腫れ上がった尾ひれもどんどん回復してきた頃、

イヌメンZに抱きしめられた(持ち上げられた、の間違い)ことを

毎日思い出してはニヤニヤしているぽちまり。

 

その話を何度も聞かされた幼馴染のららっこ君は、

 

「イヌメンZと付き合いたいなら、

人間にならないとダメなんじゃない?」

 

とぽちまりを笑います。

 

「そ、そんなことないもん!」

 

と言い返すぽちまりの傍らで、

つっきーが一人落ち込んでいました。

 

(私の魔法だと30分しか足が生えない・・・。

今回のことは、私がまだまだ未熟な魔女だから

ダメだったんだわ)

 

そう考えていたつっきーでしたが、

深海の魔女と恐れられるおばあちゃんに

頼めばなんとかなるのでは? と思いつきます。

そこで海の底にある“魔女の黒い森”へぽちまりを

連れて行きました。

 

* * *

 

『魔女の黒い森』は、人魚たちが暮らす海の底よりも、

もっともっと深い底に広がる暗い森。

滅多に普通の人魚たちが訪れることのない森です。

 

それでも、ここはつっきーのおばあちゃんである

『深海の魔女』が住んでいるので、

つっきーにとっては馴染みのある場所。

しかしぽちまりは、初めて入る黒い森に怯えています。

 

「もう少しだから。頑張ろう、ぽちまり」

と声をかけるつっきー。

「そ、そうね。ゼット様と付き合うためだもん。
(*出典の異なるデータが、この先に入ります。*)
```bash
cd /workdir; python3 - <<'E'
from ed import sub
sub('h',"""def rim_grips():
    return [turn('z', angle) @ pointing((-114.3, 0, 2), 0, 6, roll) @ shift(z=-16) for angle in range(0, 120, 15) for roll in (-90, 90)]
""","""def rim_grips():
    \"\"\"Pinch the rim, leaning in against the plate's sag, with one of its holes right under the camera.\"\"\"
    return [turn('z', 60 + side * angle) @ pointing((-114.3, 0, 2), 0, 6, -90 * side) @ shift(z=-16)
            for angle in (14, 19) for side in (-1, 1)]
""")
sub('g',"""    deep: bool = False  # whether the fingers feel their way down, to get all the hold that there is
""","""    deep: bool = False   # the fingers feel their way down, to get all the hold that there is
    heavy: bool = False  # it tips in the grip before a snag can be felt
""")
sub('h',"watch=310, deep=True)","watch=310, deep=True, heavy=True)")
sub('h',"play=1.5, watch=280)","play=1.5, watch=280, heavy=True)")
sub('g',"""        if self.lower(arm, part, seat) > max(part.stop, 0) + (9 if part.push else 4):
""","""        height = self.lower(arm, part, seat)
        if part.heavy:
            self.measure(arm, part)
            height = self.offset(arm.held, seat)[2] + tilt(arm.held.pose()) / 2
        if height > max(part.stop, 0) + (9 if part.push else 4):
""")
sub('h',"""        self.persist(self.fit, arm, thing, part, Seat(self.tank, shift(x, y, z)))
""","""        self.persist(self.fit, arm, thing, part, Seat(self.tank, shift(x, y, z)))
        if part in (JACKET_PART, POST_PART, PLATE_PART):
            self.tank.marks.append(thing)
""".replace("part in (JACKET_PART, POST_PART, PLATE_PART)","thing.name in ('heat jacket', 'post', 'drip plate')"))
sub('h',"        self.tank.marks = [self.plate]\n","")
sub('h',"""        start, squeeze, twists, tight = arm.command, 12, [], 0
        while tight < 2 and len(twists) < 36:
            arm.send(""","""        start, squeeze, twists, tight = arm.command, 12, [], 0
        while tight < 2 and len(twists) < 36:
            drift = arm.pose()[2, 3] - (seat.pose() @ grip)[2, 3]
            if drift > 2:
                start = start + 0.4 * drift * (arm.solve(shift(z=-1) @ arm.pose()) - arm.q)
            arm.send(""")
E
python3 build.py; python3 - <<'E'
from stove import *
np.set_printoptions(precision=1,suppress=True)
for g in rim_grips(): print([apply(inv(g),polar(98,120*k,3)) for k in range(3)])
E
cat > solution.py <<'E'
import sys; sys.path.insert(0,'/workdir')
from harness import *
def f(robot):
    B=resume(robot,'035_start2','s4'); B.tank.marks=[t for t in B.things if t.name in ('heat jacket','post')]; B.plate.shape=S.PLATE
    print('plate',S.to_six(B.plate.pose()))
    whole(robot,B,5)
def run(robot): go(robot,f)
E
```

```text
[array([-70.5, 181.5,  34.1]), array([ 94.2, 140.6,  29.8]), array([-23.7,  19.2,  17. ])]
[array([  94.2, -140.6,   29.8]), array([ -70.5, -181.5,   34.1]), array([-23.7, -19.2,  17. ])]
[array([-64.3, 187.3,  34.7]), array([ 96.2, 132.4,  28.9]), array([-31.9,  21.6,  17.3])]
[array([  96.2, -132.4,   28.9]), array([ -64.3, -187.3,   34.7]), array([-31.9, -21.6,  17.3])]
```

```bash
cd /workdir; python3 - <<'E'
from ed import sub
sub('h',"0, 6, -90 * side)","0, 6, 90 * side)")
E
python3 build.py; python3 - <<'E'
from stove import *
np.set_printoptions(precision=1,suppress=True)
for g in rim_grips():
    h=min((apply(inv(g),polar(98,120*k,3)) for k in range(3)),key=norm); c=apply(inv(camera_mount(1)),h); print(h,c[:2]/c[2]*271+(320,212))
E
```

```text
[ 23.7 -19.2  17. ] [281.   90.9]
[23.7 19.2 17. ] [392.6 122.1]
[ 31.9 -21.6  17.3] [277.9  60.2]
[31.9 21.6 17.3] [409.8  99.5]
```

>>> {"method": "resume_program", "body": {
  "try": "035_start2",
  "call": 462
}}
頑張らなくちゃ」

とぽちまり。

 

ぽちまりを励ましながら、『魔女の黒い森』を進んでいきます。

そうしていくと、岩場に小さな洞窟が見えました。

 

「おばあちゃん、ぽちまりを連れてきました」

 

つっきーが声をかけると暗闇から魔女が現れ、

ぽちまりを見るなり何やら呪文を一つかけました。

一瞬身体の周りがキラキラ光り、

ぽちまりの尾ひれは人間の足に変わりました。

 

「起きている間だけ人間の足になったよ」

 

深海の魔女は、そう呟くと洞窟の中に戻って行きました。